Open JCofman opened 4 years ago

JCofman commented 4 years ago

Hi ๐Ÿ‘‹ I had some issues adding a cusotm serviceWorker. I think it would be helpfull to provide some more information on the docs https://preactjs.com/cli/service-worker/ site. I am willing to help :)

Do you want to request a feature or report a bug? Both? :)

What is the current behavior? I am not sure how I can properly debug / update and develop the serviceWorker during preact watch. As mentioned in the docs https://preactjs.com/cli/service-worker/ I can write a custom sw.js and add the base functionality from the default preact serviceWorker.

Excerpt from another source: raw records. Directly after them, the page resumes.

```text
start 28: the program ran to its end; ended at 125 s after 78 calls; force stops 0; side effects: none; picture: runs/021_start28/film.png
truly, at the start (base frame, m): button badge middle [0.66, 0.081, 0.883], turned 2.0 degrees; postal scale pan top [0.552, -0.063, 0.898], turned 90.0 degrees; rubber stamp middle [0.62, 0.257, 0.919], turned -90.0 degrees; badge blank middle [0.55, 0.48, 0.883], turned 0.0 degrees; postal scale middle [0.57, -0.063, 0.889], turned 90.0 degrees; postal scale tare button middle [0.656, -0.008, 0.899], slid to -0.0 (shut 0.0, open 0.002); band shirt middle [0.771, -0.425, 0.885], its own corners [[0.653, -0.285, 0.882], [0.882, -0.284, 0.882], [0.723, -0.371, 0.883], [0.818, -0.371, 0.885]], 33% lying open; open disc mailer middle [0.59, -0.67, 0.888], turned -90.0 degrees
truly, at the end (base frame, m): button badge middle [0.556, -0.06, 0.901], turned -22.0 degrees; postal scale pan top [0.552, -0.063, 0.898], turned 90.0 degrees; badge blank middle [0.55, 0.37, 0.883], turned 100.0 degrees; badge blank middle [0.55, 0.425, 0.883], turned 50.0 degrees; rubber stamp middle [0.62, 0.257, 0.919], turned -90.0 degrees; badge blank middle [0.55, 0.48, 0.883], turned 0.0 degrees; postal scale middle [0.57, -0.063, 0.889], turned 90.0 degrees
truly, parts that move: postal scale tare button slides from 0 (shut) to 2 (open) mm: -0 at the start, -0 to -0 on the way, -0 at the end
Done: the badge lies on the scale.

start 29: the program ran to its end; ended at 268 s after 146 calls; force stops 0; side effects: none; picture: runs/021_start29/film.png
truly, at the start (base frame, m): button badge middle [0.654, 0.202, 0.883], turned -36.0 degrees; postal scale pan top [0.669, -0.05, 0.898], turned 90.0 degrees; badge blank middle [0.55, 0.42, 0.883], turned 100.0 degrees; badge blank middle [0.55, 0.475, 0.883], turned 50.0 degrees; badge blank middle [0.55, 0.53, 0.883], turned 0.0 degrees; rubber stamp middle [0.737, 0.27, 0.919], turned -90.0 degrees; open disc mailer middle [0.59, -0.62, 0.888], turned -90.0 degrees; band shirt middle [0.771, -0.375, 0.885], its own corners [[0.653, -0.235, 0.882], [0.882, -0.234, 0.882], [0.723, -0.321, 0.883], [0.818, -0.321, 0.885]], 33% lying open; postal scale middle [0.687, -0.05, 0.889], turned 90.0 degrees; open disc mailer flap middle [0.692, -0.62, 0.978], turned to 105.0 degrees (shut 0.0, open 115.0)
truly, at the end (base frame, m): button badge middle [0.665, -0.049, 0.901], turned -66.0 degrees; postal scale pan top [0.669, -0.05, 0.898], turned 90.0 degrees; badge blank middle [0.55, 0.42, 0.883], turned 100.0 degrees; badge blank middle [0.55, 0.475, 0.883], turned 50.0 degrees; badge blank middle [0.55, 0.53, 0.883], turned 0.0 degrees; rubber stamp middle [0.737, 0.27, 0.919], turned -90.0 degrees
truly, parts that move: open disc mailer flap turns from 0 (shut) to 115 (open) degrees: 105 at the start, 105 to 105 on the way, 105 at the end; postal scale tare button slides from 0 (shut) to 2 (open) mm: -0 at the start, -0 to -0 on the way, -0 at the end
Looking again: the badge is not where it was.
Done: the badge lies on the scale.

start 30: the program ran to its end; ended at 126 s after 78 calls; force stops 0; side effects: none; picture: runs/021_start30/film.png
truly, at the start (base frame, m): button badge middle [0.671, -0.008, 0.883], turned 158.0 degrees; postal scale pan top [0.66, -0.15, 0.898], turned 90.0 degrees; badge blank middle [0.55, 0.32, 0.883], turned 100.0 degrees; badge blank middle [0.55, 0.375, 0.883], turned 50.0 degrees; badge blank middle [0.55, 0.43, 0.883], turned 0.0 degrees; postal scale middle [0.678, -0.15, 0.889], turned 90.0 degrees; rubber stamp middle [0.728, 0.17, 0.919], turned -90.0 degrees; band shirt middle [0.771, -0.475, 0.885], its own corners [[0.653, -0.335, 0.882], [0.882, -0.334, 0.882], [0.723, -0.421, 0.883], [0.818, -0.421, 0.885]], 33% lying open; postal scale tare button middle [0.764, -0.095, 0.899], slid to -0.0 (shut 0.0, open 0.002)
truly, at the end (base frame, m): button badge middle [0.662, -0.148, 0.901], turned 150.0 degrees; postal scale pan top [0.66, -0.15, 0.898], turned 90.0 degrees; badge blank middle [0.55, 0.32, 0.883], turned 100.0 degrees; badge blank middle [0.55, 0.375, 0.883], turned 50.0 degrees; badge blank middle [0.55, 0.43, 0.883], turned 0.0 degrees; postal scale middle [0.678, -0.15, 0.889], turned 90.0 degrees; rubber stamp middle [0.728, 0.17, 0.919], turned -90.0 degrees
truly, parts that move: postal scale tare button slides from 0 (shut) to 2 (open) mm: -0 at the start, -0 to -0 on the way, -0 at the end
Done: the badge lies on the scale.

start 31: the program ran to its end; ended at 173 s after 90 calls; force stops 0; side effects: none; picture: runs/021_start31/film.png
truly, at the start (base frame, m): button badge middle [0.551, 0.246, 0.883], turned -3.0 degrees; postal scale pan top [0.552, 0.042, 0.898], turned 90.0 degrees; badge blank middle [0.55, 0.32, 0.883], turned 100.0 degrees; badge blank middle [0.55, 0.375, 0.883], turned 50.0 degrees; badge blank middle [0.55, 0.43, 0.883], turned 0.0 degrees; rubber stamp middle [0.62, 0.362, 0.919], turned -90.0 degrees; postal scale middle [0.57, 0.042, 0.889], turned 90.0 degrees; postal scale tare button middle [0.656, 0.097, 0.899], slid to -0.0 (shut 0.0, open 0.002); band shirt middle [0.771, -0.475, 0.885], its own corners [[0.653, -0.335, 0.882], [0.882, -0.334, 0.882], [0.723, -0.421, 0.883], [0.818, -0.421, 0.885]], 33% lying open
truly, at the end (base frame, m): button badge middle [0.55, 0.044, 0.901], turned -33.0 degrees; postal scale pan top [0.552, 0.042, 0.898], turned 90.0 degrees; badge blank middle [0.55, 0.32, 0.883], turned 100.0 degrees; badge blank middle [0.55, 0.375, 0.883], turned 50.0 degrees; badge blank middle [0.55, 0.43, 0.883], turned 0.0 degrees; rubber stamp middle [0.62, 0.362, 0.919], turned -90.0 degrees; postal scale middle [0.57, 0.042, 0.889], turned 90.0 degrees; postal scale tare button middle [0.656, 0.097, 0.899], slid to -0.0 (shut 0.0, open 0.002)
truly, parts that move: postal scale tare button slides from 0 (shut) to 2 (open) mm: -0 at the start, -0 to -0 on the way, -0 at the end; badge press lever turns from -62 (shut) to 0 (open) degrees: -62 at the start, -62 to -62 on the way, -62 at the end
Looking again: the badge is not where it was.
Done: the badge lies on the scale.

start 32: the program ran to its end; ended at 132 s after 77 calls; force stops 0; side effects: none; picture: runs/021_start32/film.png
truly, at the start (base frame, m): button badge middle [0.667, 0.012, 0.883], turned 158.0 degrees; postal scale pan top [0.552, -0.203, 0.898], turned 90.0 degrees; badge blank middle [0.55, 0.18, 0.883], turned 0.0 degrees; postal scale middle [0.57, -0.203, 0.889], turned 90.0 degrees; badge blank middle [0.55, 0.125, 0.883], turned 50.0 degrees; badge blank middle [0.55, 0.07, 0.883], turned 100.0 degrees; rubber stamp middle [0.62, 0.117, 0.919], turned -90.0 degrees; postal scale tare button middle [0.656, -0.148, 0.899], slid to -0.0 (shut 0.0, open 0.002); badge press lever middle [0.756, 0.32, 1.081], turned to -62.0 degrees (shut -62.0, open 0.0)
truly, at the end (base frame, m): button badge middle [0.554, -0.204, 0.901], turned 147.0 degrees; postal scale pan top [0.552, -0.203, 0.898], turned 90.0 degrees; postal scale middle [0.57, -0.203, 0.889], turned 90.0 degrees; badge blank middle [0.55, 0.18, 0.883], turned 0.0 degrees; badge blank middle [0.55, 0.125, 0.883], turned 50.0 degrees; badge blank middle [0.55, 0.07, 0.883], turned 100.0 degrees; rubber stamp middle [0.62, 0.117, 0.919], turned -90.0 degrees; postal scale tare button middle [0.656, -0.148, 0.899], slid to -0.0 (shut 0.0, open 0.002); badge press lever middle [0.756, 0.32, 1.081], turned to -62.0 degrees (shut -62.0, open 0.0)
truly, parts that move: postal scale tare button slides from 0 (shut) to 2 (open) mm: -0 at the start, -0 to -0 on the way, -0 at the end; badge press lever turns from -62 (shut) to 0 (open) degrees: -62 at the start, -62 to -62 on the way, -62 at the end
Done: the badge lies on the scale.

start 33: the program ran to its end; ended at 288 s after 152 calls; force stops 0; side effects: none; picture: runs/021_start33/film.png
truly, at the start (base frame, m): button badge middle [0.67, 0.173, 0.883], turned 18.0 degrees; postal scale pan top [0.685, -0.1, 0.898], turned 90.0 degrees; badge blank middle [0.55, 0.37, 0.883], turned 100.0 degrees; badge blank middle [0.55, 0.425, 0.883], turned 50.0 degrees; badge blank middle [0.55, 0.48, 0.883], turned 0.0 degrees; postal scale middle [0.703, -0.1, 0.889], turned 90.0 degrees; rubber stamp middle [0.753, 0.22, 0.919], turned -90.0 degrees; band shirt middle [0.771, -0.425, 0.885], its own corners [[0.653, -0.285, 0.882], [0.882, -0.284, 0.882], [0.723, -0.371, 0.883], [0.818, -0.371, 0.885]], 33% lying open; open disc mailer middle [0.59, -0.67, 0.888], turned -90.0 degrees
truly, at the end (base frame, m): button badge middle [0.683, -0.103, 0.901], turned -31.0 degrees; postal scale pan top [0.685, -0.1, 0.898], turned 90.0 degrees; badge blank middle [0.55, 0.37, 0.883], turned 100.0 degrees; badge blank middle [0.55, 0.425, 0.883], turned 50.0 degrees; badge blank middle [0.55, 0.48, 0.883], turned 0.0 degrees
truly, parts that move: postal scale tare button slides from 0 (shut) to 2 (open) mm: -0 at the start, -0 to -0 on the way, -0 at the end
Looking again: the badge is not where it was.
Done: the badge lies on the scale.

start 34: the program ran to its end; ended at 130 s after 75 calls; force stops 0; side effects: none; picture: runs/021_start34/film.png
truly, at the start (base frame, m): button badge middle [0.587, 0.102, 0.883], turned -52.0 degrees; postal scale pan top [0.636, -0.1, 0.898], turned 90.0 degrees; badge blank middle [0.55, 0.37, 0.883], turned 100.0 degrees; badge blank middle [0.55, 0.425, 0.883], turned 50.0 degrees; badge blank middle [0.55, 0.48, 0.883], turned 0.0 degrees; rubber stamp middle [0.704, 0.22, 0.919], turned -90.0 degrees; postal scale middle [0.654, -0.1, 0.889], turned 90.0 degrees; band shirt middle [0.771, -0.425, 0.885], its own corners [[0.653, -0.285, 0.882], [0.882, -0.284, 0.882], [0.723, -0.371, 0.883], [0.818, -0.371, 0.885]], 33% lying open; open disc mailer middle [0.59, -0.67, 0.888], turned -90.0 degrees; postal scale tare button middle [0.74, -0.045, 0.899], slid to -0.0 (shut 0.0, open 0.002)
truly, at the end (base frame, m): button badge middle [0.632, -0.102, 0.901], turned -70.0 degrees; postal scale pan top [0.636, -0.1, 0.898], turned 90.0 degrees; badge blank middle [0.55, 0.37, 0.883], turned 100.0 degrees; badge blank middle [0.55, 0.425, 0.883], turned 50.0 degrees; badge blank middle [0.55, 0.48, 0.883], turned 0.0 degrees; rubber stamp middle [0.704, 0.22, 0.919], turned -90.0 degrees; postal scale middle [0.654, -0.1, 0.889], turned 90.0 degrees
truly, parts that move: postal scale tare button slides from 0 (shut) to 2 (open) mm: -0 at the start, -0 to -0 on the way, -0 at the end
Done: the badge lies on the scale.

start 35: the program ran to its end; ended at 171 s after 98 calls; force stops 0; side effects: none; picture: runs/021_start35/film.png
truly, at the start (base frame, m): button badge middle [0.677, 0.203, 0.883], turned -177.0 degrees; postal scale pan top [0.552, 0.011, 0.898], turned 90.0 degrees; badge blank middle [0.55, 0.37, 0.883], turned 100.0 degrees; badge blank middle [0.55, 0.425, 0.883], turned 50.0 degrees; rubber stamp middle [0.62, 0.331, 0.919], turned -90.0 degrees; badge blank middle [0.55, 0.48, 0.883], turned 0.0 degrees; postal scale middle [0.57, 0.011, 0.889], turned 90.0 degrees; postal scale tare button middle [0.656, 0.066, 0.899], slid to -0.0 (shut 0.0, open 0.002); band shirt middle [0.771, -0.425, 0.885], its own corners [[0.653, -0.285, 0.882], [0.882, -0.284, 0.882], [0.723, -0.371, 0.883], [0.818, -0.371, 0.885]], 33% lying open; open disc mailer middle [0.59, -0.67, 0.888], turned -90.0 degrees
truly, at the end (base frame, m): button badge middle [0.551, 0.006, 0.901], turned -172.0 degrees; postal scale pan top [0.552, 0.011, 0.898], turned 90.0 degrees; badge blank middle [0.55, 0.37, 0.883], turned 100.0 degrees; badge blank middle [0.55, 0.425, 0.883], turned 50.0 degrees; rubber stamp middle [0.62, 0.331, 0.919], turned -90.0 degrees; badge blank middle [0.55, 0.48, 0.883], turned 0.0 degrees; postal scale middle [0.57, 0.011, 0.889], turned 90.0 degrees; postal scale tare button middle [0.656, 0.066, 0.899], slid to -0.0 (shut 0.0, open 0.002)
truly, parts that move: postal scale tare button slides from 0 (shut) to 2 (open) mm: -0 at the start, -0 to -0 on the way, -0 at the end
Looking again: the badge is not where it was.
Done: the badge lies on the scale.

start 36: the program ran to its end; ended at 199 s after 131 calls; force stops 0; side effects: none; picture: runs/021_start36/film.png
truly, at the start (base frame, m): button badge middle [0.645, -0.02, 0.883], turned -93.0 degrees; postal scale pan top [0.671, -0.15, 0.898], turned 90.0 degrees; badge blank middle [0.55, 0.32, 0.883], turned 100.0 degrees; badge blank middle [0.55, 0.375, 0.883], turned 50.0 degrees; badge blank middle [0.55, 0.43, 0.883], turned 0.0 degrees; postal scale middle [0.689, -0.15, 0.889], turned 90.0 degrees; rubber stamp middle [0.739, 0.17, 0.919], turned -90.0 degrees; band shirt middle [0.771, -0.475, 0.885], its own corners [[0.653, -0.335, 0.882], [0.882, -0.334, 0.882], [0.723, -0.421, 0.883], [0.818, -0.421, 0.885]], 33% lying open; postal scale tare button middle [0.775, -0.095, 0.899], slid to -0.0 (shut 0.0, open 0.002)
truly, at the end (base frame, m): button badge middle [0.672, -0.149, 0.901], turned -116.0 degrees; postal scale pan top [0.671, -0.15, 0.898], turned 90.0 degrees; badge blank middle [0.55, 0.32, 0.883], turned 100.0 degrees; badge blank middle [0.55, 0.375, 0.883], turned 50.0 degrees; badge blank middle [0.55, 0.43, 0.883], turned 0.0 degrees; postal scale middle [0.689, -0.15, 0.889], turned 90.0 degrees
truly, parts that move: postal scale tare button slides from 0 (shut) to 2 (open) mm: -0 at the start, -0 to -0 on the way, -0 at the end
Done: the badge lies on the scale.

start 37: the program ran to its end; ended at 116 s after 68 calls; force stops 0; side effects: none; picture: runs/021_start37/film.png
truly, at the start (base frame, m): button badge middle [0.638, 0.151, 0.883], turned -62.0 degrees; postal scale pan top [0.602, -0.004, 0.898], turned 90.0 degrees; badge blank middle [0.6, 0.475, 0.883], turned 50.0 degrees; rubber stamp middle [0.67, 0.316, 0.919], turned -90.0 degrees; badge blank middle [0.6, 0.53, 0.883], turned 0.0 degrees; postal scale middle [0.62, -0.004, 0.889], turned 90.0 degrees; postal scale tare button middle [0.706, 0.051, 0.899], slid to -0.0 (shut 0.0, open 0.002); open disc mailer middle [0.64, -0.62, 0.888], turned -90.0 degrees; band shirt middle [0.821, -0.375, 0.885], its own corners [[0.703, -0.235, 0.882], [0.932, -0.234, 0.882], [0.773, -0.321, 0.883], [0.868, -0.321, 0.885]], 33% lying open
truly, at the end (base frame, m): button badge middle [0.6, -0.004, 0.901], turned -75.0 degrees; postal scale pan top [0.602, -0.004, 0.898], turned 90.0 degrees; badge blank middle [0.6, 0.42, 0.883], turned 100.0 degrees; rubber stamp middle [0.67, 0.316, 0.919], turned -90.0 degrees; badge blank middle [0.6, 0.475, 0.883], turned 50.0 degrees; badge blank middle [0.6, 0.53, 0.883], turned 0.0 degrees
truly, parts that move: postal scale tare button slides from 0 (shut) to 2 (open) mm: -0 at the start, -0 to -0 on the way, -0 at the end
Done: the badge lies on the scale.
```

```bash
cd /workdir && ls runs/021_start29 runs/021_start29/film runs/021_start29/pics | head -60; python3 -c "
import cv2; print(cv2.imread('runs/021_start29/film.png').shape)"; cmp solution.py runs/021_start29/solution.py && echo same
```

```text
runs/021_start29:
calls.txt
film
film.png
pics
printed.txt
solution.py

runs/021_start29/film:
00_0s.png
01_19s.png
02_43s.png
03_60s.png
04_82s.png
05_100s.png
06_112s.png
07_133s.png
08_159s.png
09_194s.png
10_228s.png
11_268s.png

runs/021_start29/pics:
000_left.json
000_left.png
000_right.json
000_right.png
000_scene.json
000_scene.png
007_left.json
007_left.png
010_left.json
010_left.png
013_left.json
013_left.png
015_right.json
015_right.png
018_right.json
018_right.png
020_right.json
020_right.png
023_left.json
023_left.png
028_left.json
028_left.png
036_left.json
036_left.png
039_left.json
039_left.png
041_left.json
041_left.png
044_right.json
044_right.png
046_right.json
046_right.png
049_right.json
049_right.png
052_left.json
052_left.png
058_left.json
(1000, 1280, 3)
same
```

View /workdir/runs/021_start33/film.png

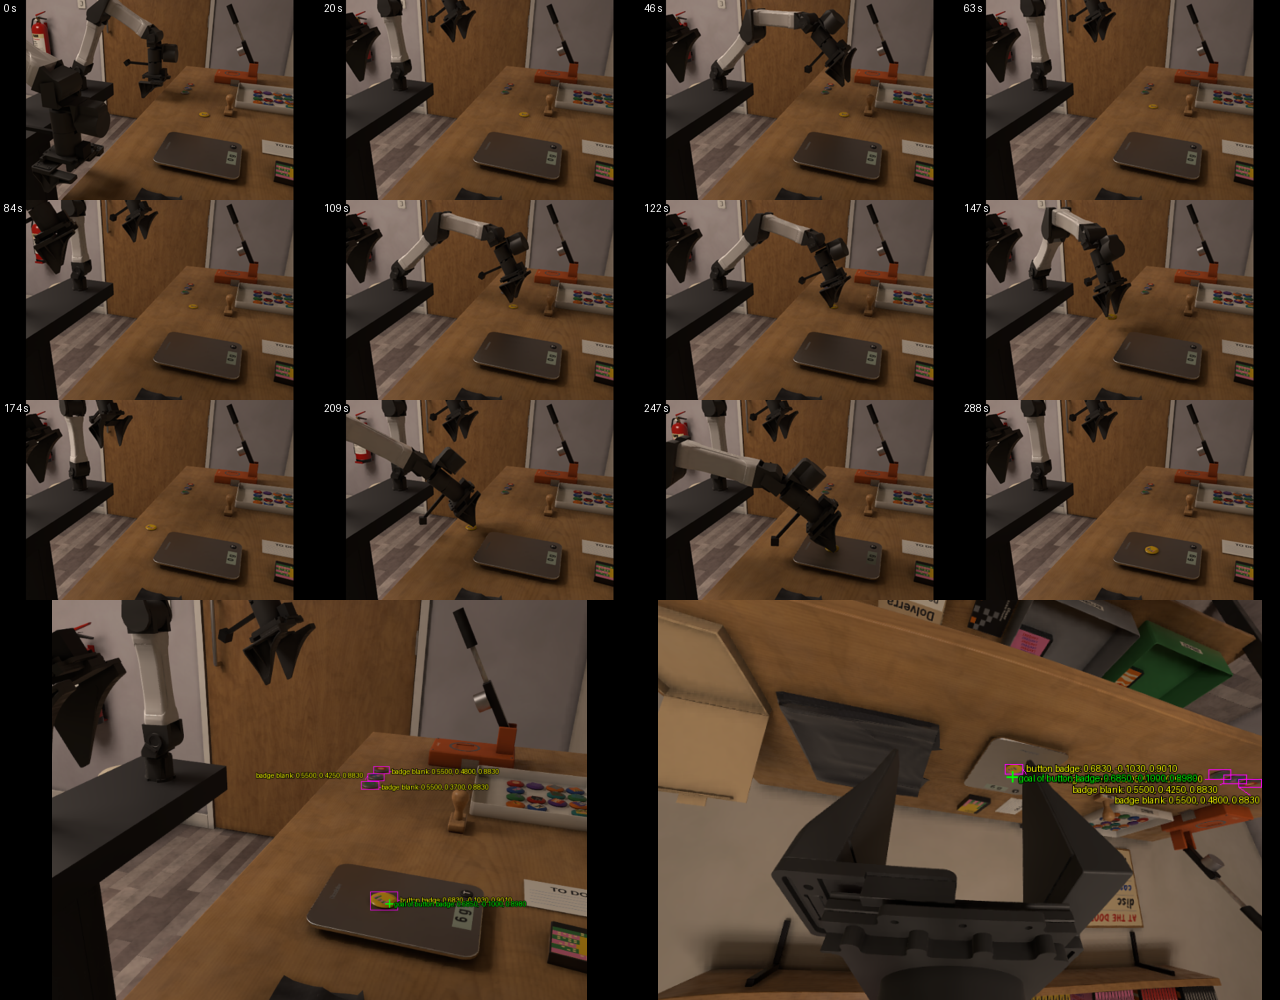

When I try to do it like mentioned in the docs I

  1. create a sw.js into the src folder and copy paste default code from the docs
  2. add --sw preact watch --sw to include the service worker during development phase (it's currently not mentioned in the referenced docs but I did not find another way otherwise I would get the default sw-debug.js output.
  3. run preact watch --sw visiting (0.0.0.0:8080) results in an error Bildschirmfoto 2020-01-27 um 15 16 13
  4. Adding resolves the above issue
    // preact.config.js
    module.exports = config => {
    config.node.process = true;
    };
  5. But then I get an error with the copy pasted code since the workbox SDK is not included.

If the current behaviour is a bug, please provide the steps to reproduce.

mentioned above

What is the expected behaviour? Add an explanation / guide about how to edit serviceWorker behaviour during preact watch so that you can customize the default serviceWorker behavior.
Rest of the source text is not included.